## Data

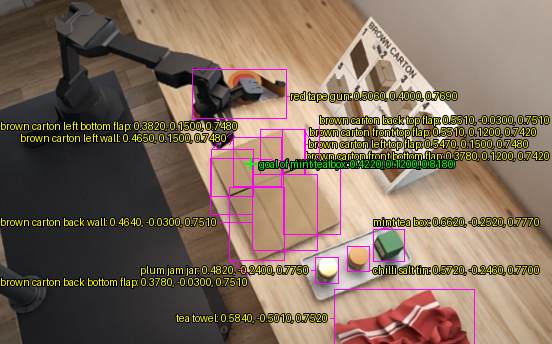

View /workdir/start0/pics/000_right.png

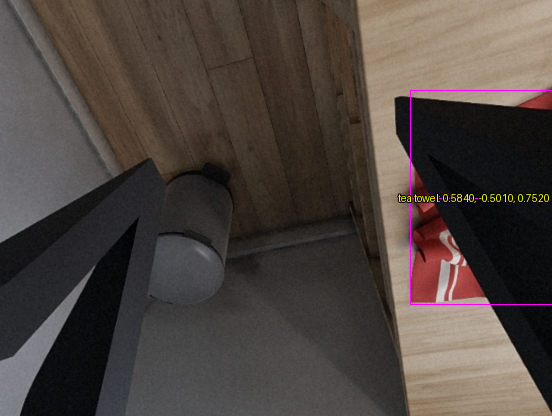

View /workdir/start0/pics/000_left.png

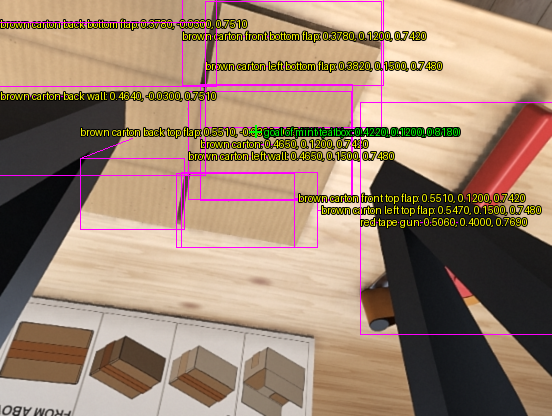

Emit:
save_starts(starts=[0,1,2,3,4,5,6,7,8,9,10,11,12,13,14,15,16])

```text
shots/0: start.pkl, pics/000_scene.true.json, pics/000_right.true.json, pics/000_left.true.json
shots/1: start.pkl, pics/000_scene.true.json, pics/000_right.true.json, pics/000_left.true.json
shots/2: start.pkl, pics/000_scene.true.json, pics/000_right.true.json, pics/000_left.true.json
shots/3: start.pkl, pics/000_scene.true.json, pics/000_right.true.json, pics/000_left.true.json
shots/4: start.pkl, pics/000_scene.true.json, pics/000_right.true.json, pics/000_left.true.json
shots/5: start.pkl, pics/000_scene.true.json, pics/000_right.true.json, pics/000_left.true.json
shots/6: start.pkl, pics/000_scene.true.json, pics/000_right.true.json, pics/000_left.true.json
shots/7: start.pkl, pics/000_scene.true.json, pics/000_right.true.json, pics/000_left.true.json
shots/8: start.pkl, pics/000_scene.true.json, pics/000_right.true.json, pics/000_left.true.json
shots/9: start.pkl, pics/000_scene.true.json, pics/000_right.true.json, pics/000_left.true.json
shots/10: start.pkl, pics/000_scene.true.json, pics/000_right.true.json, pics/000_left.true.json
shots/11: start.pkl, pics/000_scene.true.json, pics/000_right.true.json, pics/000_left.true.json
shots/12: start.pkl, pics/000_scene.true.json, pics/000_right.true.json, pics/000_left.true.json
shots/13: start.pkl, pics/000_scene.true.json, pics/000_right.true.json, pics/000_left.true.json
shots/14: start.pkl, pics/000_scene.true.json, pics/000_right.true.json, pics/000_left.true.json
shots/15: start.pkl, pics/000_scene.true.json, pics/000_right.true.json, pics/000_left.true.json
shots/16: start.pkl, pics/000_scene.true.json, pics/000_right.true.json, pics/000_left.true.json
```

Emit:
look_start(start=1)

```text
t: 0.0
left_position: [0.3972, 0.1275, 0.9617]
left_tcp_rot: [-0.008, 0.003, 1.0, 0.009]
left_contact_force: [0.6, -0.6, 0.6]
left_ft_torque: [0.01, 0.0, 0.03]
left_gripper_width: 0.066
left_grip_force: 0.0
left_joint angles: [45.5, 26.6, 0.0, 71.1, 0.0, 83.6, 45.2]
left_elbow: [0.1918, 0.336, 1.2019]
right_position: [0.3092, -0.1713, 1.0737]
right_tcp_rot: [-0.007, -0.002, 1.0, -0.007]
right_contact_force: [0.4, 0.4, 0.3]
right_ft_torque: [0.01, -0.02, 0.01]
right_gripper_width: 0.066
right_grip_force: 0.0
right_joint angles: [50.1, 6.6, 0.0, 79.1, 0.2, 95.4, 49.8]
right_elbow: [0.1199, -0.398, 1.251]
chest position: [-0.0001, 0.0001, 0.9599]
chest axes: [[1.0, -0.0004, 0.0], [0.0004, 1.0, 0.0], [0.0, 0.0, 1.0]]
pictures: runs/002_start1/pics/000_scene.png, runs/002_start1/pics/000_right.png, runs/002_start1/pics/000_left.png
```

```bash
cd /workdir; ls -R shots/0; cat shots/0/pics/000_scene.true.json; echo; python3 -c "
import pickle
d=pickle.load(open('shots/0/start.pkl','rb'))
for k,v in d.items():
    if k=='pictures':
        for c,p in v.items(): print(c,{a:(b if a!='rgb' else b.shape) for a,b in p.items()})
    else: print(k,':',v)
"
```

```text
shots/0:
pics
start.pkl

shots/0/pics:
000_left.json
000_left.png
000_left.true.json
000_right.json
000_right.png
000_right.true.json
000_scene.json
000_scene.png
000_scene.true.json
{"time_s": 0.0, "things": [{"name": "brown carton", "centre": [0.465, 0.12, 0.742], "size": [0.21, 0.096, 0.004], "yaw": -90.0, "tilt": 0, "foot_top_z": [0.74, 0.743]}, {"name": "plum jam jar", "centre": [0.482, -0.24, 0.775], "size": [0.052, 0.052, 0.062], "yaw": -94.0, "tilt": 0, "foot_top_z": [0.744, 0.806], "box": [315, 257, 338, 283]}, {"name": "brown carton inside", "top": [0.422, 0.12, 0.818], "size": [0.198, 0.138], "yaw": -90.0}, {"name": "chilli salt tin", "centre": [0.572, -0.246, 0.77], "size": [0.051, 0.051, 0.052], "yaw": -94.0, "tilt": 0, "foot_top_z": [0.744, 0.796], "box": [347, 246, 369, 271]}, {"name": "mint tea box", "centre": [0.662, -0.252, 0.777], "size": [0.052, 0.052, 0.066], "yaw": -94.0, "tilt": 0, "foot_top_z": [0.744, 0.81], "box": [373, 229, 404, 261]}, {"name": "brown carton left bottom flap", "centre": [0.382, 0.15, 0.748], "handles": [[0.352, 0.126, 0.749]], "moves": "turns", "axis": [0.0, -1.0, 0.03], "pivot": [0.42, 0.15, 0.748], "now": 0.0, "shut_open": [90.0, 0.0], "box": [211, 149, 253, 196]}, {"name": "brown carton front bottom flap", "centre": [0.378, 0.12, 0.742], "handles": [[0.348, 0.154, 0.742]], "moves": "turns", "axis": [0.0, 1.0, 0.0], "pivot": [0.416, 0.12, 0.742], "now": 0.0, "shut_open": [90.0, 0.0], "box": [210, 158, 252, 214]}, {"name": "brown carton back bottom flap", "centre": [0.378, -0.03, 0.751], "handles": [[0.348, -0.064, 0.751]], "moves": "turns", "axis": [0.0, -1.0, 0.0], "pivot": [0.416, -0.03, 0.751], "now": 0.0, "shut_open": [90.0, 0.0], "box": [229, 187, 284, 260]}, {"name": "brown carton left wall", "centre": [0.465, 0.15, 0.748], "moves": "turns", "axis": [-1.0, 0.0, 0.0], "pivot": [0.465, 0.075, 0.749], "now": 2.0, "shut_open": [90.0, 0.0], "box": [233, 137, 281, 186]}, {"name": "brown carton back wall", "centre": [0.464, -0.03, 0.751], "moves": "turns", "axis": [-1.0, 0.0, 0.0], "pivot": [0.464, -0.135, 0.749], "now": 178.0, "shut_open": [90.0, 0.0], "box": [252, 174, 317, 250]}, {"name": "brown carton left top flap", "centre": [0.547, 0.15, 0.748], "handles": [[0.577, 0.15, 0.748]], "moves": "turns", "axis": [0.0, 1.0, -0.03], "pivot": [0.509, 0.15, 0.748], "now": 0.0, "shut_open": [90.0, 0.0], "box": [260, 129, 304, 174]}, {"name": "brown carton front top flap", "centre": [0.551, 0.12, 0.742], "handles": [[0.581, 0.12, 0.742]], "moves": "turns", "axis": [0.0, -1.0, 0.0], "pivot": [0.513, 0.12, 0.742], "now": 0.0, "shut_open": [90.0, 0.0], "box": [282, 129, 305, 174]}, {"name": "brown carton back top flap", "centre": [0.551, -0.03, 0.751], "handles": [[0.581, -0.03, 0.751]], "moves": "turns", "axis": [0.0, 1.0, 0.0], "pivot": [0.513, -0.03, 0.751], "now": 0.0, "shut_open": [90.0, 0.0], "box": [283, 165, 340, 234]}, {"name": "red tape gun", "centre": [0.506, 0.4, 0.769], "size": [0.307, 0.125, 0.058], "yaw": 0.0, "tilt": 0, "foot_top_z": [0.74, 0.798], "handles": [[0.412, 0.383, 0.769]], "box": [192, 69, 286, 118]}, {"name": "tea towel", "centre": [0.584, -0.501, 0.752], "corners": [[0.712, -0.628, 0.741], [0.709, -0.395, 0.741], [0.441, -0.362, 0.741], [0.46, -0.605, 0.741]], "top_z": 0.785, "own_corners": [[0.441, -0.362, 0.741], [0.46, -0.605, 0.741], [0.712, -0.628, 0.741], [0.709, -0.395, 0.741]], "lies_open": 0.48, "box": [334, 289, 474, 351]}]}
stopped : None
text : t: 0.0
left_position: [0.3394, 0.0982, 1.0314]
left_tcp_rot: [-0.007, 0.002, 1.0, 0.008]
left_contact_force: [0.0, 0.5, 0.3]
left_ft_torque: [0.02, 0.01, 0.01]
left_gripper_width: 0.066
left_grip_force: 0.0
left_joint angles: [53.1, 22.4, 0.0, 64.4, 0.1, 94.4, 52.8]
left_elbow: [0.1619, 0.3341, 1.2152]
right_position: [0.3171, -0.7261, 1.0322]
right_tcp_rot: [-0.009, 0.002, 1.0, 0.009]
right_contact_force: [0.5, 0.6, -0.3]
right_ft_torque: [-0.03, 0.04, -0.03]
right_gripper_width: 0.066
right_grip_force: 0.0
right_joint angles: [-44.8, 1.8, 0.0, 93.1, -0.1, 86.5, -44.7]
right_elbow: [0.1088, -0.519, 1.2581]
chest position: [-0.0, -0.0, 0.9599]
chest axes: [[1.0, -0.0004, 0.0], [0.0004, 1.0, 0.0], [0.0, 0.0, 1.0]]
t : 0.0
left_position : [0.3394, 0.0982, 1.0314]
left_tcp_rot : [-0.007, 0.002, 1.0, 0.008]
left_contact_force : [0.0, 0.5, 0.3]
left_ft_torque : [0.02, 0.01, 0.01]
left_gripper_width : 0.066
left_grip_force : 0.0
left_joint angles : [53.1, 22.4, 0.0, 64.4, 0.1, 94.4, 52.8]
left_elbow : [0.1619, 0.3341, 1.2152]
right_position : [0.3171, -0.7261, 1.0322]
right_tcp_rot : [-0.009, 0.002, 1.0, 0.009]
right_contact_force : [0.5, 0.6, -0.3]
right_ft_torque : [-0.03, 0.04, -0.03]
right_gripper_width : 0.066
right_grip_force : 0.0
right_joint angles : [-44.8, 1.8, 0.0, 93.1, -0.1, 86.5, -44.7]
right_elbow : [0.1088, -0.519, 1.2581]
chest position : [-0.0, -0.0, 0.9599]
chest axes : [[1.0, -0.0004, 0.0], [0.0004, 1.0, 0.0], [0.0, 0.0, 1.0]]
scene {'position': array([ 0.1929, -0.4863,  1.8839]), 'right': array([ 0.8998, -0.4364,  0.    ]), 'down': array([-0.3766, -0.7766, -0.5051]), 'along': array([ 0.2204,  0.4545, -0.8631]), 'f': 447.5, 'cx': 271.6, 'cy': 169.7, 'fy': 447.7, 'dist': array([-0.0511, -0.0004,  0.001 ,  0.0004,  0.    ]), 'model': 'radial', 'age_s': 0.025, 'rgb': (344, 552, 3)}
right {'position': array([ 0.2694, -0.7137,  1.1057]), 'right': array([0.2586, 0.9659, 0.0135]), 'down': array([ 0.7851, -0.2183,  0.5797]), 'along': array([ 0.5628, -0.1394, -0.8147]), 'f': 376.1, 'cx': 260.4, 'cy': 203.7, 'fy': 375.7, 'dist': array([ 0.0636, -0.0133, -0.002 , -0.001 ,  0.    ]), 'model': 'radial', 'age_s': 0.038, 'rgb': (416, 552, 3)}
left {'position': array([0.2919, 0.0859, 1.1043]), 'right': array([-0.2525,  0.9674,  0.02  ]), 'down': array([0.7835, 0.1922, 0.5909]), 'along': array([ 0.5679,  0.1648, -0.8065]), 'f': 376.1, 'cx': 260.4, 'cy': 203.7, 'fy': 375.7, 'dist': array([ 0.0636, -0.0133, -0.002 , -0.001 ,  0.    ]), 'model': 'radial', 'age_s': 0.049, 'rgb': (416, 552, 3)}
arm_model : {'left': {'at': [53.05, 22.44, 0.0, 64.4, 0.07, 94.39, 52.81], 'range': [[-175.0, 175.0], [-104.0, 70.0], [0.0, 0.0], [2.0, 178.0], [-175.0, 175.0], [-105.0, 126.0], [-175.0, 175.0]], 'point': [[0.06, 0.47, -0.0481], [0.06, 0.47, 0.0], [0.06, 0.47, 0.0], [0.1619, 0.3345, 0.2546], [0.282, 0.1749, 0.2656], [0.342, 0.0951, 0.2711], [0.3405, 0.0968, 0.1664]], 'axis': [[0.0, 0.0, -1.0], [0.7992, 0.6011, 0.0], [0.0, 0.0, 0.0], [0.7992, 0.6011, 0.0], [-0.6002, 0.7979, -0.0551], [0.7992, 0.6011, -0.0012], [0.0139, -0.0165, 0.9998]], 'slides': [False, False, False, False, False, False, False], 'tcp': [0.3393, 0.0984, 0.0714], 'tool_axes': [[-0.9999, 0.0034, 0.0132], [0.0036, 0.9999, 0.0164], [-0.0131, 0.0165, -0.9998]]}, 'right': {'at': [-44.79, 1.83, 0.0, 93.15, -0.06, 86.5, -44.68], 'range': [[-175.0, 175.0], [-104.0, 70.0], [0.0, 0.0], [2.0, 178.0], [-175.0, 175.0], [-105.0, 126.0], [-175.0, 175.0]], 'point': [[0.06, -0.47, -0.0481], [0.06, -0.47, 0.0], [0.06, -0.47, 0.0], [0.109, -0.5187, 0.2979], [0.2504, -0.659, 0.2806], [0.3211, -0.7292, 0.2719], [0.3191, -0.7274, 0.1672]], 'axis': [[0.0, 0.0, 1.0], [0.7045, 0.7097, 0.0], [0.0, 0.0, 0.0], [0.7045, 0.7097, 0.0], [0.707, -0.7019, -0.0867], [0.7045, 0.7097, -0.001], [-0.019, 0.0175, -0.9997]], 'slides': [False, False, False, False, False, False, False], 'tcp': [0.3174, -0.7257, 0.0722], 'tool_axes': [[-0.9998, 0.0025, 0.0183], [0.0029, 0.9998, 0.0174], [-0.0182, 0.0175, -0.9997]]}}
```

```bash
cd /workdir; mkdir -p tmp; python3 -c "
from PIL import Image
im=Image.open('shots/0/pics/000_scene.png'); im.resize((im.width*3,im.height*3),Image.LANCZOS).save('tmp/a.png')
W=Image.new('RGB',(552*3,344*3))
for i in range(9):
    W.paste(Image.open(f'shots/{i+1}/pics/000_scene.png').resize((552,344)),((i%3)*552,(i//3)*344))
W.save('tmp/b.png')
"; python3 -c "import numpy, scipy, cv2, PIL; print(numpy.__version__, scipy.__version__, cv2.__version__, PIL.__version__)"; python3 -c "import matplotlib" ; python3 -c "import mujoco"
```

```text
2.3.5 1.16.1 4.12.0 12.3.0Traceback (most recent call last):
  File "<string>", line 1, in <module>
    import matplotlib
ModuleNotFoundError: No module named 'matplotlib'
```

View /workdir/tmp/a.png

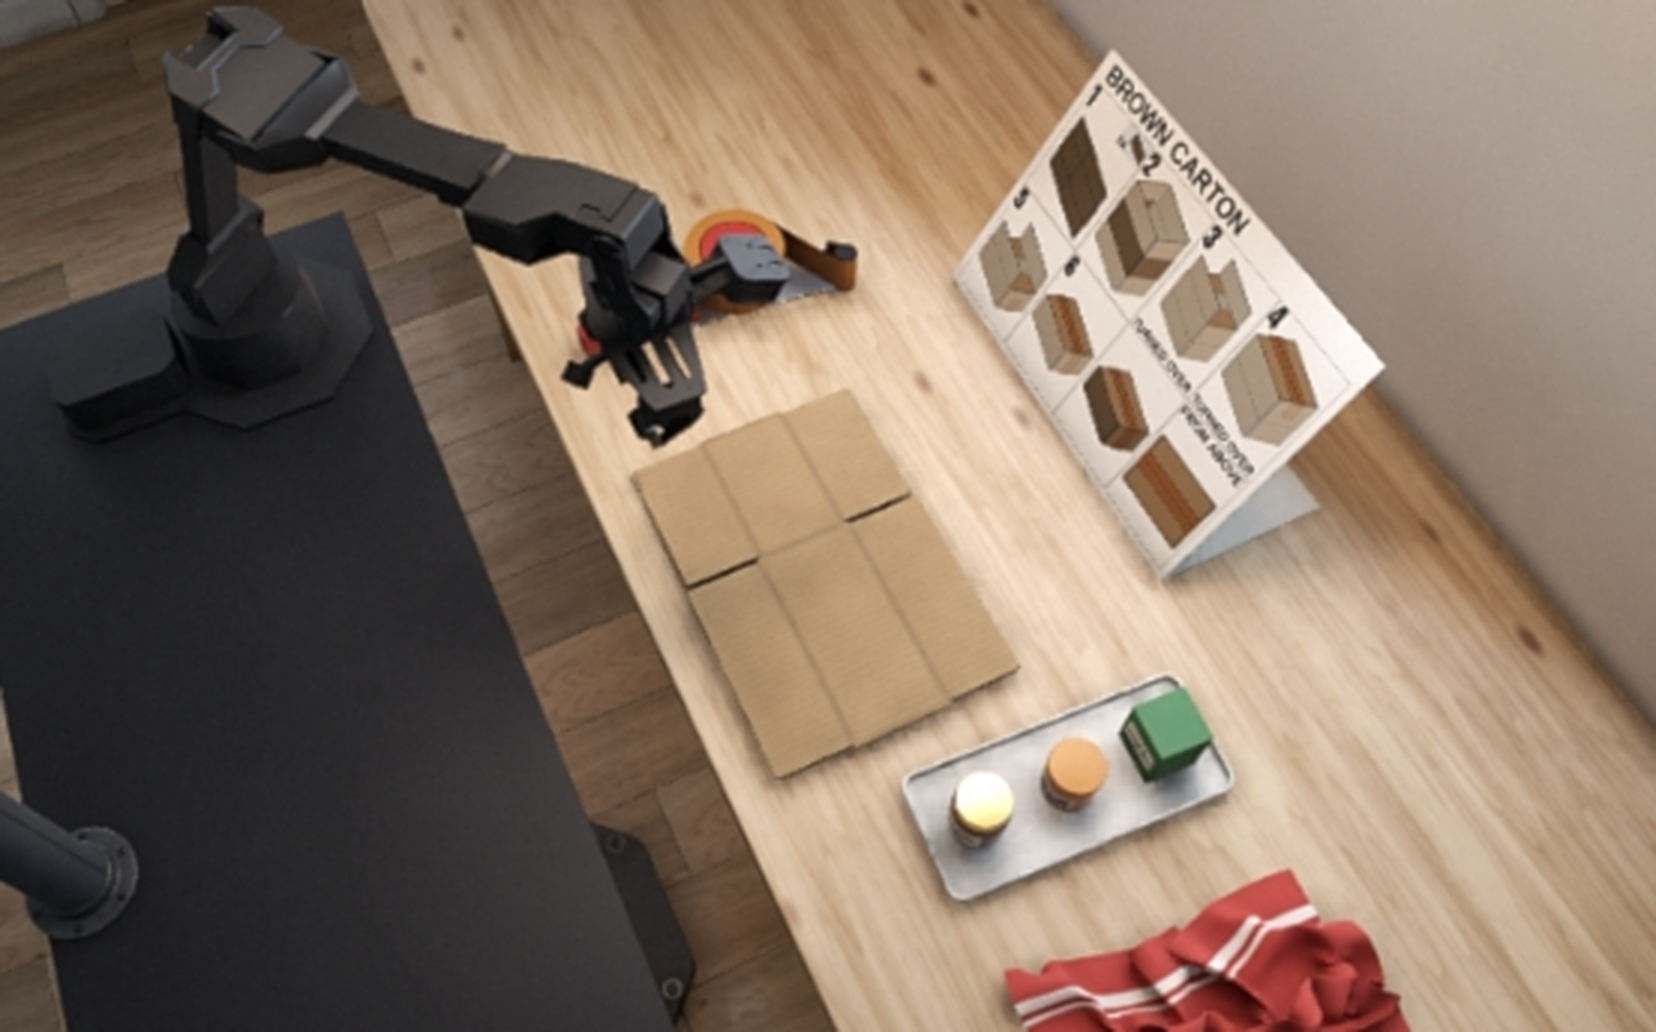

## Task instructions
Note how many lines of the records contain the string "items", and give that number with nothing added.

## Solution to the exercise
2